Europe is being targeted by the drugs industry as the next major market for increasing the use of stimulant drugs such as methylphenidate (Ritalin) and dexamfetamine, a Californian doctor specialising in behavioural paediatrics warned at a recent meeting of the President's Bioethics Council.
Dr Lawrence Diller has become known in the United States as a critic of the inappropriate use of stimulants such as methylphenidate for the management of children with attention deficit hyperactivity disorder. Besides its therapeutic uses methylphenidate has also attracted non-therapeutic uses: pacifying unruly children, enhancing performance, and, as Dr Diller told the Council, “helping parents be better parents and teachers to teach better.”

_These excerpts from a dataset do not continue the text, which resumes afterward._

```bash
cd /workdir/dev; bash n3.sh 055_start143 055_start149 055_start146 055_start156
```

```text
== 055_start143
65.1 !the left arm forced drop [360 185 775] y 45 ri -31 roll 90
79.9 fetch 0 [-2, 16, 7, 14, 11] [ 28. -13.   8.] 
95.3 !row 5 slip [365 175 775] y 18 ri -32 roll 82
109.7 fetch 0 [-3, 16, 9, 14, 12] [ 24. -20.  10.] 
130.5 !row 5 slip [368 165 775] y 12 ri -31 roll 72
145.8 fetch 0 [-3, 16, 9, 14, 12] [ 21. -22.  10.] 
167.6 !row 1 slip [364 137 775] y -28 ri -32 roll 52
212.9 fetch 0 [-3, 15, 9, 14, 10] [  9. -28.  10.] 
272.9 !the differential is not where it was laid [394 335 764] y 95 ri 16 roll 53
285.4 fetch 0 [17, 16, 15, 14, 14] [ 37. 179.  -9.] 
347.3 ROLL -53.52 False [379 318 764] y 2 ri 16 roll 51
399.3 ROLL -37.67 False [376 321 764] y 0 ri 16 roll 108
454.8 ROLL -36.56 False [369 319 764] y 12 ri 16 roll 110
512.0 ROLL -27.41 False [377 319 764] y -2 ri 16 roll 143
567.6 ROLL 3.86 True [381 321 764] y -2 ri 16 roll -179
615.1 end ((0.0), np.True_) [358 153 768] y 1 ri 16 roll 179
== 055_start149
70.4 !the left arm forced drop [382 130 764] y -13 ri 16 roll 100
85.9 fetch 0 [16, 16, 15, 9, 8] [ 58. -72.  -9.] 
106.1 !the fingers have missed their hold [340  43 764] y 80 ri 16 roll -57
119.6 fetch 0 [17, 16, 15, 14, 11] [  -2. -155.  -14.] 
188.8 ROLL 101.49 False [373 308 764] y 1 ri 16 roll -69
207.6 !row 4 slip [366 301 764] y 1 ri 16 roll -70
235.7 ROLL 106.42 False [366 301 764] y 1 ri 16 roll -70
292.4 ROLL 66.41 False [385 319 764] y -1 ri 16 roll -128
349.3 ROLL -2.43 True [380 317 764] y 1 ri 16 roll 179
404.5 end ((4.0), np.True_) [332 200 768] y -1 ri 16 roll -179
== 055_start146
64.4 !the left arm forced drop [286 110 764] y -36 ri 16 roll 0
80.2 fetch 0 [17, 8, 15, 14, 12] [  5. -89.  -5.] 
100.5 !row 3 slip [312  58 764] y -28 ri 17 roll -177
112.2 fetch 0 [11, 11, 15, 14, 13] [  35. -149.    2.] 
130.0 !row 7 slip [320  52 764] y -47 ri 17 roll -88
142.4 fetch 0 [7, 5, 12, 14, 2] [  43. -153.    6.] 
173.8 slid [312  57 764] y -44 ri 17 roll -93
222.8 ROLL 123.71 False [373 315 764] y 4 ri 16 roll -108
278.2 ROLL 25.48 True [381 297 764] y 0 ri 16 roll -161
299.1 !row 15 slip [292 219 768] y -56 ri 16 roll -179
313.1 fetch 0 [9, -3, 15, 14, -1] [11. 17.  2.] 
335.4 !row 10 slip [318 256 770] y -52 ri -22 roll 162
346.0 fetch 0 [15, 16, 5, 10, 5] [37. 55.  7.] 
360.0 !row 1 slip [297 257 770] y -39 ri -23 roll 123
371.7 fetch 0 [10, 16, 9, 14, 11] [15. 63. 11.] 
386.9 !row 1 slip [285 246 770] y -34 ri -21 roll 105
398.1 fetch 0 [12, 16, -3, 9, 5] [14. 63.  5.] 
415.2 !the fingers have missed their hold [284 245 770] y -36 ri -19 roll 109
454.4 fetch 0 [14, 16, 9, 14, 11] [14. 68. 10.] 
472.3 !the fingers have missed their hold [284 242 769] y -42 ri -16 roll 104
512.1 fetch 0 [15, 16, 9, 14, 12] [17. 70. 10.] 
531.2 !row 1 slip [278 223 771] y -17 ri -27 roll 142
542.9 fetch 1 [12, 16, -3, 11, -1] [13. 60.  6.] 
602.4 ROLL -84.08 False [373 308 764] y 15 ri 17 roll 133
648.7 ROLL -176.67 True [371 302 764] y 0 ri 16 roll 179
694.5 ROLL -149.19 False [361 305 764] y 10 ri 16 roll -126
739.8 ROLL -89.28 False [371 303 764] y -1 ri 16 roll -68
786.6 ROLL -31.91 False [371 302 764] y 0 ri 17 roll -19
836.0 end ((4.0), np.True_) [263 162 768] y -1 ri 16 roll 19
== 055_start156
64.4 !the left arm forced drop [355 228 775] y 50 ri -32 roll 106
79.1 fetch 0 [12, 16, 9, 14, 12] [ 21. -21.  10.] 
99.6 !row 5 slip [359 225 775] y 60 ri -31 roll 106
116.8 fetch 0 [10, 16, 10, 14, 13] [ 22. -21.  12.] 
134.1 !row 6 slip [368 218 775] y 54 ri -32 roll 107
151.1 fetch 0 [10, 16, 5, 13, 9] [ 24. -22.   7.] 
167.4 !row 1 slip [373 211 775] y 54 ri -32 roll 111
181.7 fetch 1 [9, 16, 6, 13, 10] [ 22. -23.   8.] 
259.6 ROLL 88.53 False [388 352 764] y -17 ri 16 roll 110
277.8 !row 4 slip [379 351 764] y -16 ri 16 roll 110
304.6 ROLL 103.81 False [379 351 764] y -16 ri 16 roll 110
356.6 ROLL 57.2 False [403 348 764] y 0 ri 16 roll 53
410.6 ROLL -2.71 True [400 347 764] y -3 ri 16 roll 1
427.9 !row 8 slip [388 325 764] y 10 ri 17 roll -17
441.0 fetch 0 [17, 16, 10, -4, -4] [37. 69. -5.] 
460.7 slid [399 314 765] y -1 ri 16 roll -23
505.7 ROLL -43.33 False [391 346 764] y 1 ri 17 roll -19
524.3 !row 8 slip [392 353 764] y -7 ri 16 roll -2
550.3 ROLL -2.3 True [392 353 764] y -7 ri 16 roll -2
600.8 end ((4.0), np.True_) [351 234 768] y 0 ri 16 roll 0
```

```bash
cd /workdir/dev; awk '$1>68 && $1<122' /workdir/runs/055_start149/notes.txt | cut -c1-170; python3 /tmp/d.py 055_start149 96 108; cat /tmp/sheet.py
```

But now, Dr Diller said, the use of these stimulants is beginning to expand outside the United States. In the 1990s the United States led the world in the use of these stimulants, with 90% of global use. In recent years this has fallen to 80% “That's because other countries are catching up,” he said.
Canada now uses almost as much methylphenidate per capita as the United States. Doctors in the United Kingdom currently use about a 10th of the amount per capita of methylphenidate used in the United States, and this figure is climbing, he said. Per capita stimulant use in France and Italy is about a 20th of US consumption, although methylphenidate is not yet approved for use in Italy. In Germany the use is “somewhere in between.” In Finland “only a few dozen children take stimulants.” In Australia and New Zealand stimulant use is increasing, Dr Diller said. Such stimulant use in developing countries is zero.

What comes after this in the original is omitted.